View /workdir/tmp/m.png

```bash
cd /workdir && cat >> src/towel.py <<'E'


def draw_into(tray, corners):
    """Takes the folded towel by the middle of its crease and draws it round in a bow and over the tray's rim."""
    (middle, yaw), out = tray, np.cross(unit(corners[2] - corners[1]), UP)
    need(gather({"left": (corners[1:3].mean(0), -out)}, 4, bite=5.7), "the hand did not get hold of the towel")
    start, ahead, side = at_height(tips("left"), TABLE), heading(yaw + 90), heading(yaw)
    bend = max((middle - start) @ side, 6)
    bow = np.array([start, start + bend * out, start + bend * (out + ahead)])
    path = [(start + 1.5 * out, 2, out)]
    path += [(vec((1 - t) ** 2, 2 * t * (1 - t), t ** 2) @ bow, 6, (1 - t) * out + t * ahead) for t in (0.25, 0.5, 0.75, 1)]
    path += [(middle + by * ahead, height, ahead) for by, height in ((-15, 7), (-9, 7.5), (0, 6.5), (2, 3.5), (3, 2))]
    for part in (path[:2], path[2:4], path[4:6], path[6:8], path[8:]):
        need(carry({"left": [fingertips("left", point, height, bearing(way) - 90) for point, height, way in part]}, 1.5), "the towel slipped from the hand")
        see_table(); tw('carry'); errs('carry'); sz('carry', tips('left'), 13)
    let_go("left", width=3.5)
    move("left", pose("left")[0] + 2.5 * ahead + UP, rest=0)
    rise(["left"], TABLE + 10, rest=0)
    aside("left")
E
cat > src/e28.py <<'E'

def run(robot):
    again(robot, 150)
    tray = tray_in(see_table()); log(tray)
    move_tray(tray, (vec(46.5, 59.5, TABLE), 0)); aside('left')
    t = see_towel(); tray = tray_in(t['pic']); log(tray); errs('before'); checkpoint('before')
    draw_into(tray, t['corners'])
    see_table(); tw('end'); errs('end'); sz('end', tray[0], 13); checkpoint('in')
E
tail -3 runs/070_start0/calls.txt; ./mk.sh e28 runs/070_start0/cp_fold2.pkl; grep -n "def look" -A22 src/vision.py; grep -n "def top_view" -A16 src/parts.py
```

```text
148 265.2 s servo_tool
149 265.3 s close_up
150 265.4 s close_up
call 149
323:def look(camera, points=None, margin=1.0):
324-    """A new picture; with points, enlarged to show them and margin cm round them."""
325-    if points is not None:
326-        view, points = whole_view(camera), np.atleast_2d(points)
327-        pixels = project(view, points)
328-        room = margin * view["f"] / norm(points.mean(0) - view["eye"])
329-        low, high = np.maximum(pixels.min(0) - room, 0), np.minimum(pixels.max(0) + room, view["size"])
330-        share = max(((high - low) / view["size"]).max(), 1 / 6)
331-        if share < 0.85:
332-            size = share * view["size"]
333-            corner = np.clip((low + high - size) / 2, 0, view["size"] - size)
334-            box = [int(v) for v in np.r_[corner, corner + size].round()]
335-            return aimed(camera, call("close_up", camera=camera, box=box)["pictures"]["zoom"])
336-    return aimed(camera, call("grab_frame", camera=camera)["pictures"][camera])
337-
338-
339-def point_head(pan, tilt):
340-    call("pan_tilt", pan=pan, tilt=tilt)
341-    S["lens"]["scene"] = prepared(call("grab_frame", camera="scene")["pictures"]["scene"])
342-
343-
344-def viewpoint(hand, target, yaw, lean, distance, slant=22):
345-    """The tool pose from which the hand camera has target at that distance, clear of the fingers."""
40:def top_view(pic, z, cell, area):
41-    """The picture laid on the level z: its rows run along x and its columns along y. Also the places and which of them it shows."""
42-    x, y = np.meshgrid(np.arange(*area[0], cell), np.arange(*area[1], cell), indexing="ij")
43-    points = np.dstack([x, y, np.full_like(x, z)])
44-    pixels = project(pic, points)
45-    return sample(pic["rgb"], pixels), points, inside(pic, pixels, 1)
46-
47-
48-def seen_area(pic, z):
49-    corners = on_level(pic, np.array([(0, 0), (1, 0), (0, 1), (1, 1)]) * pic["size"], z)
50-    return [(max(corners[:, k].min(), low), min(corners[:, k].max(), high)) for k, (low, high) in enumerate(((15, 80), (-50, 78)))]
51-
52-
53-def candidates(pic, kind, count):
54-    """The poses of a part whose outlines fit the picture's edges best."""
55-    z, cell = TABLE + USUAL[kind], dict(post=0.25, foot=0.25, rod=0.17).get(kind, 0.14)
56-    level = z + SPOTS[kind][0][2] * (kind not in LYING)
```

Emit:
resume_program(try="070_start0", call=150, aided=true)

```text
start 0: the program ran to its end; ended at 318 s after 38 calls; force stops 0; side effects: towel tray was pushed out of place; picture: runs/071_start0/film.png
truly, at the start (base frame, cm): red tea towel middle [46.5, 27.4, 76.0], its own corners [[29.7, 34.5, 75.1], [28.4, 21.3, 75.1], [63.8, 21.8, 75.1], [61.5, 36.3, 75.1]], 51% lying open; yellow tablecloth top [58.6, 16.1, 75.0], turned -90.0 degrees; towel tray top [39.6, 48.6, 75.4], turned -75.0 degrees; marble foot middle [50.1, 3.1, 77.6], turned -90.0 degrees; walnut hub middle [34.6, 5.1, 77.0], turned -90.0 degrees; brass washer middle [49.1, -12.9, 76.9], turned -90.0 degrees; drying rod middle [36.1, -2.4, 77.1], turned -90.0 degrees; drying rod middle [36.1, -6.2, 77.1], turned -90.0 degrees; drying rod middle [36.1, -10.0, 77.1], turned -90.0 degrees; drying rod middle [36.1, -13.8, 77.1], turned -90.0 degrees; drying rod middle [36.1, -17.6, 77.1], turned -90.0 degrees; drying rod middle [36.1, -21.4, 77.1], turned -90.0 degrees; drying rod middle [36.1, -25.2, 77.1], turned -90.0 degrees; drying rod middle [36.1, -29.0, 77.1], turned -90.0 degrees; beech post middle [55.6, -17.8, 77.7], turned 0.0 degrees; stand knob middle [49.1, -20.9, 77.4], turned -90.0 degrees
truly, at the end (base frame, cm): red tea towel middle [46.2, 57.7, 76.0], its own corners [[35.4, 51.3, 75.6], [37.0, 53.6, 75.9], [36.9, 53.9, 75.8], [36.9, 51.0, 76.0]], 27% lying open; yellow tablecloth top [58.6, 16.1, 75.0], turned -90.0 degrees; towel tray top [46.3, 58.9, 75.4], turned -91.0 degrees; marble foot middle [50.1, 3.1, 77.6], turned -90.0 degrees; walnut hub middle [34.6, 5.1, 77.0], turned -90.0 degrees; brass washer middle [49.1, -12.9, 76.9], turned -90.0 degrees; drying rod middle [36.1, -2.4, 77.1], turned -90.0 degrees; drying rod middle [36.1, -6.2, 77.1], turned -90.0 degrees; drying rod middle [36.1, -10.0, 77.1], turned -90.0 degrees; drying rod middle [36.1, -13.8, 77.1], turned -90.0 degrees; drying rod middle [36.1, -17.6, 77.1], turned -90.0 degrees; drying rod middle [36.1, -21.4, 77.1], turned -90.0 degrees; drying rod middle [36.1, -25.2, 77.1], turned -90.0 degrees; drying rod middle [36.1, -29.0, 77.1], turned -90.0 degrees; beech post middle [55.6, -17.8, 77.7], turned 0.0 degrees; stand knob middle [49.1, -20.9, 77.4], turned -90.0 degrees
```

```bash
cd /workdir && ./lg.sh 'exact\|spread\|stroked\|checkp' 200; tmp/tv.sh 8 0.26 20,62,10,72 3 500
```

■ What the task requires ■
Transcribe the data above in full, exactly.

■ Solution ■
View /workdir/tmp/m.png

```bash
cd /workdir && cat >> src/towel.py <<'E'


def draw_into(tray, corners):
    """Takes the folded towel by the middle of its crease and draws it round in a bow and over the tray's rim."""
    (middle, yaw), out = tray, np.cross(unit(corners[2] - corners[1]), UP)
    need(gather({"left": (corners[1:3].mean(0), -out)}, 4, bite=5.7), "the hand did not get hold of the towel")
    start, ahead, side = at_height(tips("left"), TABLE), heading(yaw + 90), heading(yaw)
    bend = max((middle - start) @ side, 6)
    bow = np.array([start, start + bend * out, start + bend * (out + ahead)])
    path = [(start + 1.5 * out, 2, out)]
    path += [(vec((1 - t) ** 2, 2 * t * (1 - t), t ** 2) @ bow, 6, (1 - t) * out + t * ahead) for t in (0.25, 0.5, 0.75, 1)]
    path += [(middle + by * ahead, height, ahead) for by, height in ((-15, 7), (-9, 7.5), (0, 6.5), (2, 3.5), (3, 2))]
    for part in (path[:2], path[2:4], path[4:6], path[6:8], path[8:]):
        need(carry({"left": [fingertips("left", point, height, bearing(way) - 90) for point, height, way in part]}, 1.5), "the towel slipped from the hand")
        see_table(); tw('carry'); errs('carry'); sz('carry', tips('left'), 13)
    let_go("left", width=3.5)
    move("left", pose("left")[0] + 2.5 * ahead + UP, rest=0)
    rise(["left"], TABLE + 10, rest=0)
    aside("left")
E
cat > src/e28.py <<'E'

def run(robot):
    again(robot, 150)
    tray = tray_in(see_table()); log(tray)
    move_tray(tray, (vec(46.5, 59.5, TABLE), 0)); aside('left')
    t = see_towel(); tray = tray_in(t['pic']); log(tray); errs('before'); checkpoint('before')
    draw_into(tray, t['corners'])
    see_table(); tw('end'); errs('end'); sz('end', tray[0], 13); checkpoint('in')
E
tail -3 runs/070_start0/calls.txt; ./mk.sh e28 runs/070_start0/cp_fold2.pkl; grep -n "def look" -A22 src/vision.py; grep -n "def top_view" -A16 src/parts.py
```

```text
148 265.2 s servo_tool
149 265.3 s close_up
150 265.4 s close_up
call 149
323:def look(camera, points=None, margin=1.0):
324-    """A new picture; with points, enlarged to show them and margin cm round them."""
325-    if points is not None:
326-        view, points = whole_view(camera), np.atleast_2d(points)
327-        pixels = project(view, points)
328-        room = margin * view["f"] / norm(points.mean(0) - view["eye"])
329-        low, high = np.maximum(pixels.min(0) - room, 0), np.minimum(pixels.max(0) + room, view["size"])
330-        share = max(((high - low) / view["size"]).max(), 1 / 6)
331-        if share < 0.85:
332-            size = share * view["size"]
333-            corner = np.clip((low + high - size) / 2, 0, view["size"] - size)
334-            box = [int(v) for v in np.r_[corner, corner + size].round()]
335-            return aimed(camera, call("close_up", camera=camera, box=box)["pictures"]["zoom"])
336-    return aimed(camera, call("grab_frame", camera=camera)["pictures"][camera])
337-
338-
339-def point_head(pan, tilt):
340-    call("pan_tilt", pan=pan, tilt=tilt)
341-    S["lens"]["scene"] = prepared(call("grab_frame", camera="scene")["pictures"]["scene"])
342-
343-
344-def viewpoint(hand, target, yaw, lean, distance, slant=22):
345-    """The tool pose from which the hand camera has target at that distance, clear of the fingers."""
40:def top_view(pic, z, cell, area):
41-    """The picture laid on the level z: its rows run along x and its columns along y. Also the places and which of them it shows."""
42-    x, y = np.meshgrid(np.arange(*area[0], cell), np.arange(*area[1], cell), indexing="ij")
43-    points = np.dstack([x, y, np.full_like(x, z)])
44-    pixels = project(pic, points)
45-    return sample(pic["rgb"], pixels), points, inside(pic, pixels, 1)
46-
47-
48-def seen_area(pic, z):
49-    corners = on_level(pic, np.array([(0, 0), (1, 0), (0, 1), (1, 1)]) * pic["size"], z)
50-    return [(max(corners[:, k].min(), low), min(corners[:, k].max(), high)) for k, (low, high) in enumerate(((15, 80), (-50, 78)))]
51-
52-
53-def candidates(pic, kind, count):
54-    """The poses of a part whose outlines fit the picture's edges best."""
55-    z, cell = TABLE + USUAL[kind], dict(post=0.25, foot=0.25, rod=0.17).get(kind, 0.14)
56-    level = z + SPOTS[kind][0][2] * (kind not in LYING)
```

Emit:
resume_program(try="070_start0", call=150, aided=true)

```text
start 0: the program ran to its end; ended at 318 s after 38 calls; force stops 0; side effects: towel tray was pushed out of place; picture: runs/071_start0/film.png
truly, at the start (base frame, cm): red tea towel middle [46.5, 27.4, 76.0], its own corners [[29.7, 34.5, 75.1], [28.4, 21.3, 75.1], [63.8, 21.8, 75.1], [61.5, 36.3, 75.1]], 51% lying open; yellow tablecloth top [58.6, 16.1, 75.0], turned -90.0 degrees; towel tray top [39.6, 48.6, 75.4], turned -75.0 degrees; marble foot middle [50.1, 3.1, 77.6], turned -90.0 degrees; walnut hub middle [34.6, 5.1, 77.0], turned -90.0 degrees; brass washer middle [49.1, -12.9, 76.9], turned -90.0 degrees; drying rod middle [36.1, -2.4, 77.1], turned -90.0 degrees; drying rod middle [36.1, -6.2, 77.1], turned -90.0 degrees; drying rod middle [36.1, -10.0, 77.1], turned -90.0 degrees; drying rod middle [36.1, -13.8, 77.1], turned -90.0 degrees; drying rod middle [36.1, -17.6, 77.1], turned -90.0 degrees; drying rod middle [36.1, -21.4, 77.1], turned -90.0 degrees; drying rod middle [36.1, -25.2, 77.1], turned -90.0 degrees; drying rod middle [36.1, -29.0, 77.1], turned -90.0 degrees; beech post middle [55.6, -17.8, 77.7], turned 0.0 degrees; stand knob middle [49.1, -20.9, 77.4], turned -90.0 degrees
truly, at the end (base frame, cm): red tea towel middle [46.2, 57.7, 76.0], its own corners [[35.4, 51.3, 75.6], [37.0, 53.6, 75.9], [36.9, 53.9, 75.8], [36.9, 51.0, 76.0]], 27% lying open; yellow tablecloth top [58.6, 16.1, 75.0], turned -90.0 degrees; towel tray top [46.3, 58.9, 75.4], turned -91.0 degrees; marble foot middle [50.1, 3.1, 77.6], turned -90.0 degrees; walnut hub middle [34.6, 5.1, 77.0], turned -90.0 degrees; brass washer middle [49.1, -12.9, 76.9], turned -90.0 degrees; drying rod middle [36.1, -2.4, 77.1], turned -90.0 degrees; drying rod middle [36.1, -6.2, 77.1], turned -90.0 degrees; drying rod middle [36.1, -10.0, 77.1], turned -90.0 degrees; drying rod middle [36.1, -13.8, 77.1], turned -90.0 degrees; drying rod middle [36.1, -17.6, 77.1], turned -90.0 degrees; drying rod middle [36.1, -21.4, 77.1], turned -90.0 degrees; drying rod middle [36.1, -25.2, 77.1], turned -90.0 degrees; drying rod middle [36.1, -29.0, 77.1], turned -90.0 degrees; beech post middle [55.6, -17.8, 77.7], turned 0.0 degrees; stand knob middle [49.1, -20.9, 77.4], turned -90.0 degrees
```

```bash
cd /workdir && ./lg.sh 'exact\|spread\|stroked\|checkp' 200; tmp/tv.sh 8 0.26 20,62,10,72 3 500
```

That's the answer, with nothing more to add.